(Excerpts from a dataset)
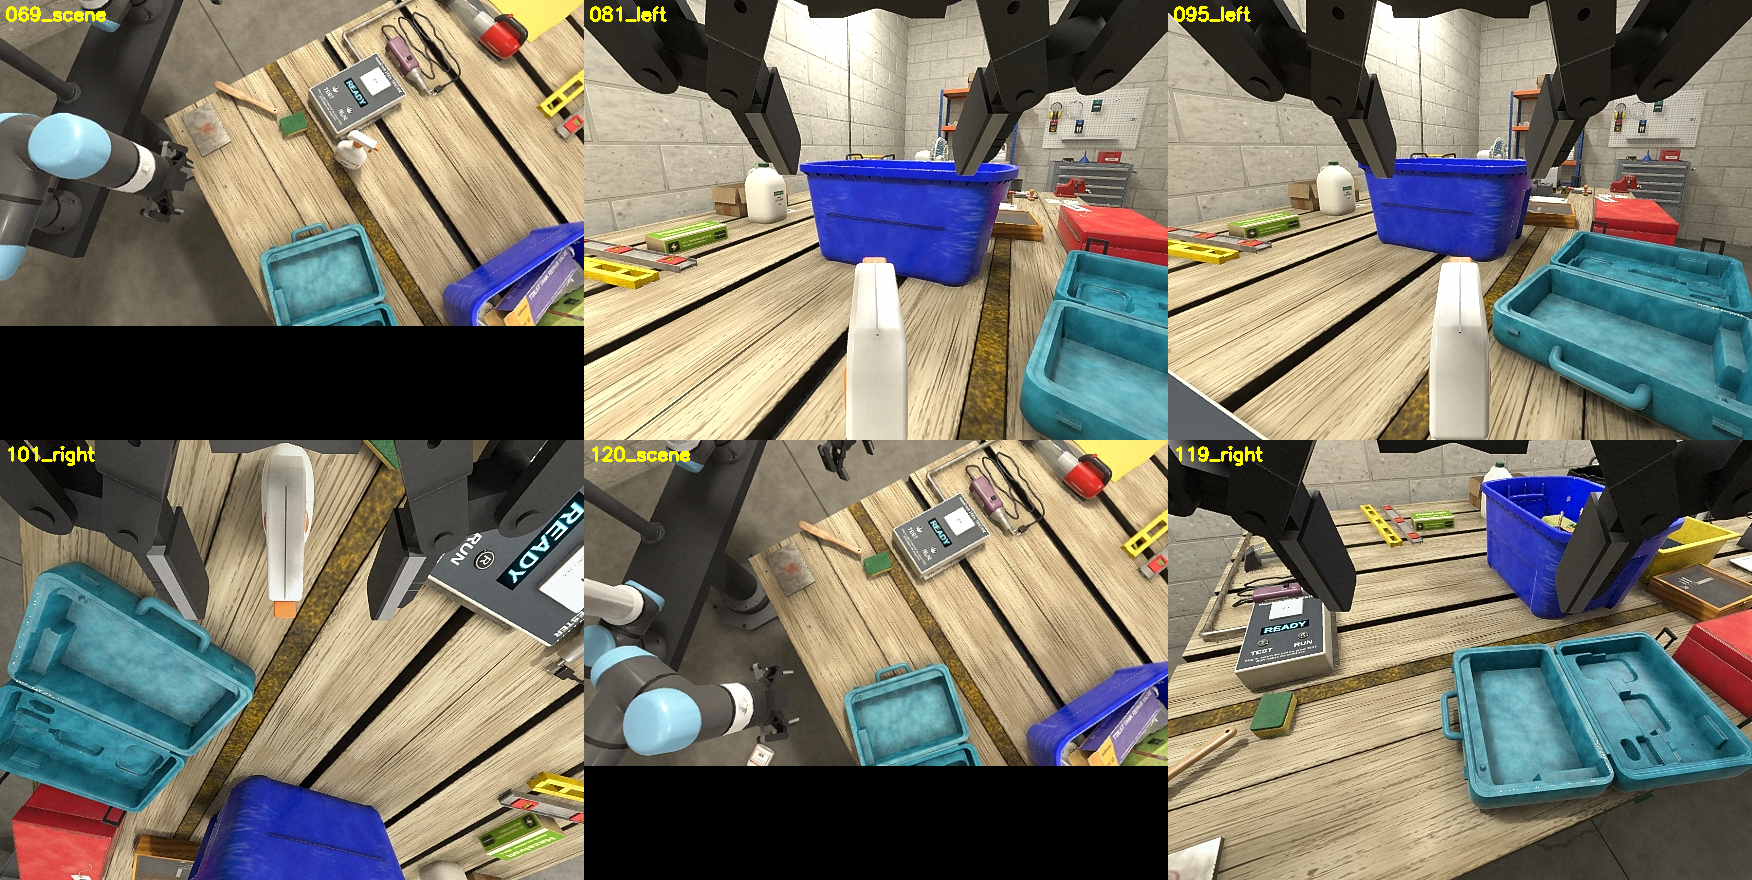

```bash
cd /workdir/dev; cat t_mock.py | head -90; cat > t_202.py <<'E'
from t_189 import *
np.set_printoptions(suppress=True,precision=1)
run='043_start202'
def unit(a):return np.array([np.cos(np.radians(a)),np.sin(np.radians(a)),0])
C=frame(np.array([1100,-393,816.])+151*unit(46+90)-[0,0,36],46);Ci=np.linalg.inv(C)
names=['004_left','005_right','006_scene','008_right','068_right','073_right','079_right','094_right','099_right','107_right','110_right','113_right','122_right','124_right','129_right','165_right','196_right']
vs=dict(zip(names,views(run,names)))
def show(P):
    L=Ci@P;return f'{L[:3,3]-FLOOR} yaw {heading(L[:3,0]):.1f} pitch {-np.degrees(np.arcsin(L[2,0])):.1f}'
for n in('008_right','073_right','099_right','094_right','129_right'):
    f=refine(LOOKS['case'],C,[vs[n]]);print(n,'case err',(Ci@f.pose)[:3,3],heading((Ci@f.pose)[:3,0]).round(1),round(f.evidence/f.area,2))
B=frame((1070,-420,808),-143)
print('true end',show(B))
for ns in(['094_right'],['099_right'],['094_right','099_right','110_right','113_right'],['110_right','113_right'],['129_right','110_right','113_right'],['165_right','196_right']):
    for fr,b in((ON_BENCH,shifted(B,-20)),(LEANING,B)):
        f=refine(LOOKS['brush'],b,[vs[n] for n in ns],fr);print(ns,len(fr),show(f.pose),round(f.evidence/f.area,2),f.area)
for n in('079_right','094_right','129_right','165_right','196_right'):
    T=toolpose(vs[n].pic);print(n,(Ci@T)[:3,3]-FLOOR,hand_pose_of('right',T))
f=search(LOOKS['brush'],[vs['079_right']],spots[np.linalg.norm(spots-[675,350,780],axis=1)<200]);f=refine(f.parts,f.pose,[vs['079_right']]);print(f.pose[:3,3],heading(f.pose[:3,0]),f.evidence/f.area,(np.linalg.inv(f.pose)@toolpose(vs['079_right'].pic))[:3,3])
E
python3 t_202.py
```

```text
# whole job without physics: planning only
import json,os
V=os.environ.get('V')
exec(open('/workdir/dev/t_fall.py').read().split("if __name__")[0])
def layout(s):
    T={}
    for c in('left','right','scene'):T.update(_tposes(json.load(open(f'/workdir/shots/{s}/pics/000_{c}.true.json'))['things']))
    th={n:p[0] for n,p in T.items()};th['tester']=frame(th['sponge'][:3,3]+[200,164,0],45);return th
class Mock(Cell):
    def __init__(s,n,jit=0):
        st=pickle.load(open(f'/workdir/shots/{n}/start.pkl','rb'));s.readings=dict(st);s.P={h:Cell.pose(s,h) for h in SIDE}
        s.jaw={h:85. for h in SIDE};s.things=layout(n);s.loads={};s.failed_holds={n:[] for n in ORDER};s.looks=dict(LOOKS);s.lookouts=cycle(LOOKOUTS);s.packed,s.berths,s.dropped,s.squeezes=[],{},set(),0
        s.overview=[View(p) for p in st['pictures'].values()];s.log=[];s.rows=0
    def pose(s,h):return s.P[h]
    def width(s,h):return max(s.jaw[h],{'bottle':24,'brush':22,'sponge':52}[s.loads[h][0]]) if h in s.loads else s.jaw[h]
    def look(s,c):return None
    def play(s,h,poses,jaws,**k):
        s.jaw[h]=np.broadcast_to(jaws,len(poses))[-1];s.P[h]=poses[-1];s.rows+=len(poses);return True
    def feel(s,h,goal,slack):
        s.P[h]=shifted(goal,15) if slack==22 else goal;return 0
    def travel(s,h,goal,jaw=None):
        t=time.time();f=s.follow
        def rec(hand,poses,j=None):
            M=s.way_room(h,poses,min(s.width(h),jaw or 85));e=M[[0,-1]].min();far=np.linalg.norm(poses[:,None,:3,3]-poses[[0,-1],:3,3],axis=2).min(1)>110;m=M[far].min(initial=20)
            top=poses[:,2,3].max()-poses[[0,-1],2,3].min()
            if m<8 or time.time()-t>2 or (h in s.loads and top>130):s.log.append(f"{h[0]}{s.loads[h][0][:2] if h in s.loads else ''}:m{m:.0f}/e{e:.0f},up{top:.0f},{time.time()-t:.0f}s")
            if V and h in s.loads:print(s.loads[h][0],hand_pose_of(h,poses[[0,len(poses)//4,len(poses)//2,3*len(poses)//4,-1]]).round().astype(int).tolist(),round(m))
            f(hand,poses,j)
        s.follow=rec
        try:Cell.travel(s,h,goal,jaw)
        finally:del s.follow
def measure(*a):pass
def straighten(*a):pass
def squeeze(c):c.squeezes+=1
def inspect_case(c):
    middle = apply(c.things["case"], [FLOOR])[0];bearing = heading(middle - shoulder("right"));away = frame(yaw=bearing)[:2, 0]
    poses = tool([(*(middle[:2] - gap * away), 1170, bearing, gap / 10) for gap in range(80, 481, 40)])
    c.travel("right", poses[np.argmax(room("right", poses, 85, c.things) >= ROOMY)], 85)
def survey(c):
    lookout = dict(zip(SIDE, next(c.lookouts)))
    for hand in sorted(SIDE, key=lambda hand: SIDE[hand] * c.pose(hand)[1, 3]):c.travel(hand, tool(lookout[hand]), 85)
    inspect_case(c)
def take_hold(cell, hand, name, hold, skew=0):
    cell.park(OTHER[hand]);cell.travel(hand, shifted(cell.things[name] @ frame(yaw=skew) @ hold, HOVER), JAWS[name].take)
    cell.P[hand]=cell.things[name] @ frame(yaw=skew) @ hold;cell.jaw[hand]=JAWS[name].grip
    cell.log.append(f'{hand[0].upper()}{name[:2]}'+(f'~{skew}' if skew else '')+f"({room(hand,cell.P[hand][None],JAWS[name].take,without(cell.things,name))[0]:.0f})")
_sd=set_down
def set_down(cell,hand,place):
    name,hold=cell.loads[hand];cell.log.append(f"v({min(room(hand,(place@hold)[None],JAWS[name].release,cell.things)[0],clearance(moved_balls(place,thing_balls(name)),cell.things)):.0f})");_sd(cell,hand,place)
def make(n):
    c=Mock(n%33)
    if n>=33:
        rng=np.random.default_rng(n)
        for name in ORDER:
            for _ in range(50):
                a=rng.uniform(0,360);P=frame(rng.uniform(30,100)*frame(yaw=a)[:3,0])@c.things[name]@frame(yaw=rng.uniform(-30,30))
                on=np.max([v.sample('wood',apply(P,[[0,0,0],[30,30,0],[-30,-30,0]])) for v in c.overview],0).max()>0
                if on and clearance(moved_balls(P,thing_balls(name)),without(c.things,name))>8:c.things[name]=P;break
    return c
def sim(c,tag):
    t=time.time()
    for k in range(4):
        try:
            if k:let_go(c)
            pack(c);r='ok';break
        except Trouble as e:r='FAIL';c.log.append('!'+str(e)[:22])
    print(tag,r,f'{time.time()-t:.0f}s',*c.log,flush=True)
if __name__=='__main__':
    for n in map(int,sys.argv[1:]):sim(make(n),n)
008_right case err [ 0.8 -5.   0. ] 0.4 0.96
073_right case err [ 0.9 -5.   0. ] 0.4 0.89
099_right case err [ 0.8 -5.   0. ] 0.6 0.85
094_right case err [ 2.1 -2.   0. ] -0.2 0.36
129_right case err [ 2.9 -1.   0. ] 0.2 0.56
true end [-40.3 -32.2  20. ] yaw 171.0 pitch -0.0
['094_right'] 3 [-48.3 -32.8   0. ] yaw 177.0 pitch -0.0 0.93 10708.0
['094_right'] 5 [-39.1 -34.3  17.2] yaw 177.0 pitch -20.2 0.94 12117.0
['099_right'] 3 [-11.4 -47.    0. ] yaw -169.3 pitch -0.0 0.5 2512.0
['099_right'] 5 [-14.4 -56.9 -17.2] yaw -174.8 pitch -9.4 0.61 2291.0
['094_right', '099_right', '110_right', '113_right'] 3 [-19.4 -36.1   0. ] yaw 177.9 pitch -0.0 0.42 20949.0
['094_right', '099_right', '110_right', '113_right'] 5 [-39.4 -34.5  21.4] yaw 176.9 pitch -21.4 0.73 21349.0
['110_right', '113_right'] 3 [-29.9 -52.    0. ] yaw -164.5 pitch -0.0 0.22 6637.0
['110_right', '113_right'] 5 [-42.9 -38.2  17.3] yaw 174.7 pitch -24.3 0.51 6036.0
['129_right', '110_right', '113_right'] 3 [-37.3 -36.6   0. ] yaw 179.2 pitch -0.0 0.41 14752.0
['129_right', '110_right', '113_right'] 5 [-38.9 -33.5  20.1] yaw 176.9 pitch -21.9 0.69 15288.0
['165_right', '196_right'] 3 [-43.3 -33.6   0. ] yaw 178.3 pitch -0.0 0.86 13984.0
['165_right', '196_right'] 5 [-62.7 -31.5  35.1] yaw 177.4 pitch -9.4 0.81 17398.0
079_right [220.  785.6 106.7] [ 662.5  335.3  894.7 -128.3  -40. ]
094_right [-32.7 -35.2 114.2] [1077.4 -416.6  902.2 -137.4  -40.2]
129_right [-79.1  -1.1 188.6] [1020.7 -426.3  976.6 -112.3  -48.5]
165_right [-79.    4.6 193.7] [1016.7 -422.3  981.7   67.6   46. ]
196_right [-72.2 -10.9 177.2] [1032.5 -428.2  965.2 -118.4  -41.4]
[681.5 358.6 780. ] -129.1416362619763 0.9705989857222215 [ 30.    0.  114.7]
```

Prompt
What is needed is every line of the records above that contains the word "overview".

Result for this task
        s.overview=[View(p) for p in st['pictures'].values()];s.log=[];s.rows=0
                on=np.max([v.sample('wood',apply(P,[[0,0,0],[30,30,0],[-30,-30,0]])) for v in c.overview],0).max()>0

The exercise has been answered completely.